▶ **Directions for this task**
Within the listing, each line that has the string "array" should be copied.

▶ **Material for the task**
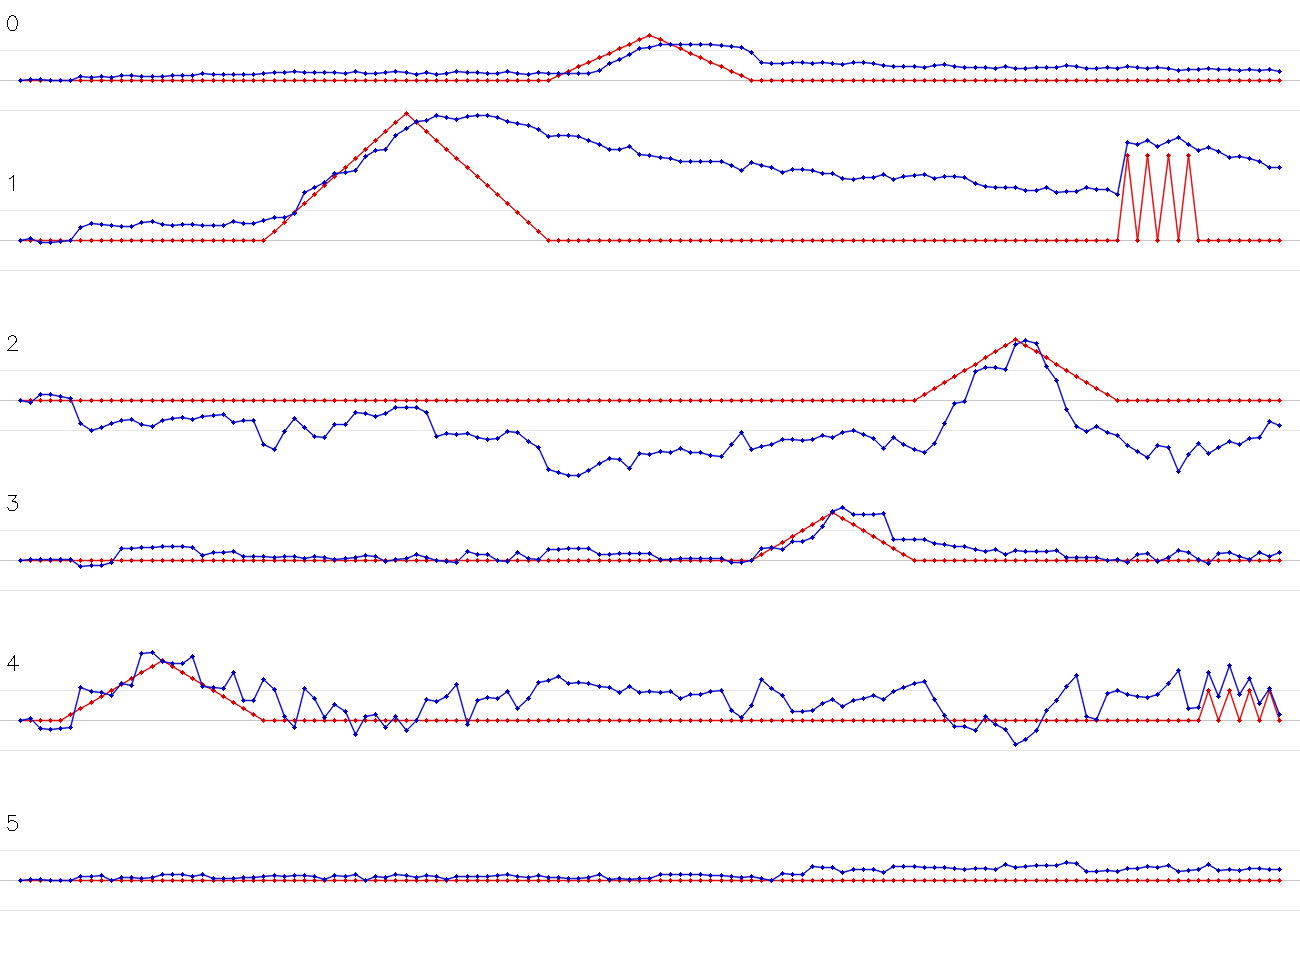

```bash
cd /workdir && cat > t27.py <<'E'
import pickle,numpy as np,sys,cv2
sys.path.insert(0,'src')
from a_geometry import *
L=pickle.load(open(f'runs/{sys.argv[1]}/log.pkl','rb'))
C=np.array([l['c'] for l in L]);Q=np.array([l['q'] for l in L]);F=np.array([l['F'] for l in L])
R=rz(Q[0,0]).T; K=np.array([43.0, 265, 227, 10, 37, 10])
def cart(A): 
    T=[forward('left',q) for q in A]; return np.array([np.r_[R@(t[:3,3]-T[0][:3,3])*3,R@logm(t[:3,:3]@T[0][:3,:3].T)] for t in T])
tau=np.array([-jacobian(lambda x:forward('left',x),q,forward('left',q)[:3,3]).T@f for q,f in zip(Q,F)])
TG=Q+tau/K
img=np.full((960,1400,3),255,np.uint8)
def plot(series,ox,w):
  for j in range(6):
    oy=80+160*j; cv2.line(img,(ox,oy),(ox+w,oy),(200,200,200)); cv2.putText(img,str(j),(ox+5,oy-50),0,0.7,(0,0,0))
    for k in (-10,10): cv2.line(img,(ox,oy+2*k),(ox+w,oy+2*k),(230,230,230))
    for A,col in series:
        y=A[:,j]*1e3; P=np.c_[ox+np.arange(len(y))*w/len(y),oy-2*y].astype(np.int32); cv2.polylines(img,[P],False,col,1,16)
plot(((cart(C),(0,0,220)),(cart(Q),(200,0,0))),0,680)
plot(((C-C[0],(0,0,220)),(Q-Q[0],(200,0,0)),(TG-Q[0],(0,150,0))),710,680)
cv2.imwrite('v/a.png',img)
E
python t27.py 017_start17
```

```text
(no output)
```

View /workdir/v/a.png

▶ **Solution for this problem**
C=np.array([l['c'] for l in L]);Q=np.array([l['q'] for l in L]);F=np.array([l['F'] for l in L])
R=rz(Q[0,0]).T; K=np.array([43.0, 265, 227, 10, 37, 10])
    T=[forward('left',q) for q in A]; return np.array([np.r_[R@(t[:3,3]-T[0][:3,3])*3,R@logm(t[:3,:3]@T[0][:3,:3].T)] for t in T])
tau=np.array([-jacobian(lambda x:forward('left',x),q,forward('left',q)[:3,3]).T@f for q,f in zip(Q,F)])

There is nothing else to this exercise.